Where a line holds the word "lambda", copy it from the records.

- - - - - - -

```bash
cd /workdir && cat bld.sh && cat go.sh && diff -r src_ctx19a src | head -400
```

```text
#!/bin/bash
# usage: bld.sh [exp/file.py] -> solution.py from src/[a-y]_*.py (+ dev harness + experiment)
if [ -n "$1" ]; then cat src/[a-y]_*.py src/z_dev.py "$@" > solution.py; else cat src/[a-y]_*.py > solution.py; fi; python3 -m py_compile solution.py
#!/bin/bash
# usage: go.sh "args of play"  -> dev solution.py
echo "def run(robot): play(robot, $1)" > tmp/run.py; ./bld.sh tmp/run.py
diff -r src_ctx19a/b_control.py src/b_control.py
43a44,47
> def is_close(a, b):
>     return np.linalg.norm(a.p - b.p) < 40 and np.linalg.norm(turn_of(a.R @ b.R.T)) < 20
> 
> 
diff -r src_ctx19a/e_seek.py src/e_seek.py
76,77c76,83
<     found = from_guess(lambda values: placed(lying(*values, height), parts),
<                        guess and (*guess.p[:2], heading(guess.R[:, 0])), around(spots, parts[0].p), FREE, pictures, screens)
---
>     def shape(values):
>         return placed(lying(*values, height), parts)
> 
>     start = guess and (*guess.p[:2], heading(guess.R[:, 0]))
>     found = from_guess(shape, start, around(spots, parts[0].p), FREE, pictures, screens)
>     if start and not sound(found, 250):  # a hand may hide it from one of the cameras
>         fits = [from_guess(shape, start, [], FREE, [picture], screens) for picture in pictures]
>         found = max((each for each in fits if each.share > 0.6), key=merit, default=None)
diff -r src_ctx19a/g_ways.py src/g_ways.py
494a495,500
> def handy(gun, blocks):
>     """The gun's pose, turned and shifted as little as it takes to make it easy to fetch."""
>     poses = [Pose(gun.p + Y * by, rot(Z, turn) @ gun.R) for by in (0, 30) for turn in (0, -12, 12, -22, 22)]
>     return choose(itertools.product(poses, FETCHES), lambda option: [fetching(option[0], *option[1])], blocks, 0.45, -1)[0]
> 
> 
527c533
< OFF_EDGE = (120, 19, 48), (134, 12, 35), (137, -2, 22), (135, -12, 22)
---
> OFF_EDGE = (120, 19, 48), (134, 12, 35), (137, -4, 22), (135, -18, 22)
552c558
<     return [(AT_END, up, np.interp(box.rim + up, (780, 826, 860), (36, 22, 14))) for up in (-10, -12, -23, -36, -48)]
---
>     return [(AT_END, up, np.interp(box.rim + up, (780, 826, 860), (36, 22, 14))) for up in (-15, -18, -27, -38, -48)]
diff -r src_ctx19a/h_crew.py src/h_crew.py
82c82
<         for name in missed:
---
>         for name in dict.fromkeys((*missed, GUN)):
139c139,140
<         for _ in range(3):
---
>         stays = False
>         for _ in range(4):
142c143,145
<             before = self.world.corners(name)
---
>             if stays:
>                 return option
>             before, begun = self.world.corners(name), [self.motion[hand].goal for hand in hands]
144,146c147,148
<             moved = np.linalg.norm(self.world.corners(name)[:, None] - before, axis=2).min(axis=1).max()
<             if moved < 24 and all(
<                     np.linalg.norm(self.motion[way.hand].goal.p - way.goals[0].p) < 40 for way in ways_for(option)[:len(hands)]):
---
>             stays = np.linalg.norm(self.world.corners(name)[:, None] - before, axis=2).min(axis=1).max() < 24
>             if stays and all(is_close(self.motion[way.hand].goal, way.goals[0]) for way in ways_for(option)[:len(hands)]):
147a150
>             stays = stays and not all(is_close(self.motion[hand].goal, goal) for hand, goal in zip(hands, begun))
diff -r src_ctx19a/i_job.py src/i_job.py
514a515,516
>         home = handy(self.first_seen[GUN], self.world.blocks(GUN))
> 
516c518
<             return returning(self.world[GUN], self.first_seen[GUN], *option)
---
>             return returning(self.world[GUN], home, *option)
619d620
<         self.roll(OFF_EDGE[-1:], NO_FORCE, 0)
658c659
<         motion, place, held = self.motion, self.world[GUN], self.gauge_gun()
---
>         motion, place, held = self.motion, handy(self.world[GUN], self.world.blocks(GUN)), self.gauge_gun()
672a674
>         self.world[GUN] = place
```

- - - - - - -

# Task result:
<     found = from_guess(lambda values: placed(lying(*values, height), parts),
>     return choose(itertools.product(poses, FETCHES), lambda option: [fetching(option[0], *option[1])], blocks, 0.45, -1)[0]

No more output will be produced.